Хотя эти дискуссии могут быть успешно сравнены со средневековыми спорами вокруг сходных тем, как в исламской, так и в христианской теологии и философии, многие современные христианские теологи находят логические детали довольно скучными, считая их не имеющими отношения к их первоочередным заботам. Многие из этих теологов были более впечатлены позднейшими работами Виттгенштейна, и его предположением, что религиозный язык можно сравнить с игрой или формой жизни, существенно отличной от научного языка, для того, чтобы предотвратить возможность возникновения любого конфликта между религией и наукой44.

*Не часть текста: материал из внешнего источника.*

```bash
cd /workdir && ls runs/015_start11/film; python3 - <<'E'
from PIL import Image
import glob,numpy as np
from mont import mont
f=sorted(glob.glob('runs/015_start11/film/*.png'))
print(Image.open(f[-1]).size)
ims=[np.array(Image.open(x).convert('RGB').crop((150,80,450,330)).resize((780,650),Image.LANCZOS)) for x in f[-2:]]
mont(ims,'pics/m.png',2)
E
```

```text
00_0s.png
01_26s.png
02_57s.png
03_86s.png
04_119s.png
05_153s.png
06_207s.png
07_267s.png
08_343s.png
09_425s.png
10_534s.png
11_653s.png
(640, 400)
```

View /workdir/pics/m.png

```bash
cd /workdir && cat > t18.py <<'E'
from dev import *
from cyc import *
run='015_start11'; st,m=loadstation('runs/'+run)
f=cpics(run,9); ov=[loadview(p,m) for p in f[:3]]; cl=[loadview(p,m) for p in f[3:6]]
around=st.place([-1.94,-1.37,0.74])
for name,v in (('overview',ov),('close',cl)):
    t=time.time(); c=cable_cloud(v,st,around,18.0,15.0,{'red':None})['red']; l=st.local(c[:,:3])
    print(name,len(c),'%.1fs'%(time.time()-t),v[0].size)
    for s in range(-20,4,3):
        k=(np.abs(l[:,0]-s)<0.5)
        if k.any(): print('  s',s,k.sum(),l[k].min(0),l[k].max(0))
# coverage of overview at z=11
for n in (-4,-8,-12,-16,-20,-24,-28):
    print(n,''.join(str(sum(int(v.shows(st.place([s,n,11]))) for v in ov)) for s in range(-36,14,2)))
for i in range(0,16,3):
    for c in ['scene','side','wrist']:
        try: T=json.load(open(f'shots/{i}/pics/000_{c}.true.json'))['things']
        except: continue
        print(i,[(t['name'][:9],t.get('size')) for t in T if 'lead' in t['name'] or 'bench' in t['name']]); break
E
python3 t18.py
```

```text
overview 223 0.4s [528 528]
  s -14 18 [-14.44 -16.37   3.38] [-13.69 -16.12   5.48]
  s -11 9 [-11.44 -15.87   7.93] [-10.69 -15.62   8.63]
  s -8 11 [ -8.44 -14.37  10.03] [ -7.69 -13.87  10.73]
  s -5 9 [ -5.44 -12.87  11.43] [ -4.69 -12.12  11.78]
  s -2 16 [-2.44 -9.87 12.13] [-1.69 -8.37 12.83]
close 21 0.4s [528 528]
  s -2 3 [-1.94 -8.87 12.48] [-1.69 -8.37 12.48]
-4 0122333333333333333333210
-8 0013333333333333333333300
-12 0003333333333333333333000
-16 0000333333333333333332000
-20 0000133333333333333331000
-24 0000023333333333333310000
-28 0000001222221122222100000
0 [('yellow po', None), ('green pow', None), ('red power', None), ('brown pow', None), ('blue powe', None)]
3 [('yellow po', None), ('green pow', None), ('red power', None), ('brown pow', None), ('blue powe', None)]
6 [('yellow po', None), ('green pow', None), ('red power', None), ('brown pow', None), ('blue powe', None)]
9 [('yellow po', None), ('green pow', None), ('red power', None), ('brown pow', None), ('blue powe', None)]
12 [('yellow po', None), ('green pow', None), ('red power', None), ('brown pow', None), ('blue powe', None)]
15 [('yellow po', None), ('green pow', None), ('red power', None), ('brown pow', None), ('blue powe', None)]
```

Теория языковых игр Виттгенштейна также привлекла богословов, искавших ответ на обвинение позитивистов, утверждавших бессмысленность притязаний религии. Хотя верификационистская теория значения, отстаиваемая позитивистами, была в целом отвергнута, лозунг Виттгенштейна «значение есть применение» дал теологам основание в философии языка обратить свое внимание на функционалистские теории религиозного языка, которые, как представляется, лучше стыкуются с антиредукционизмом, популярным в протестантских теологических кругах. Эти богословы почувствовали, что любая попытка вывести религиозные утверждения из теоретического разума (как в традиционных доказательствах существования Бога, именуемых естественной теологией) или из практического разума (как в теологии Канта) должна быть отвергнута как сводящая религиозные утверждения к метафизике или этике. Этот метод доказал свою неспособность оценить фундаментальную оригинальность религиозного видения мира, которое Шлейермахер (1768–1834) называл религиозным моментом опыта.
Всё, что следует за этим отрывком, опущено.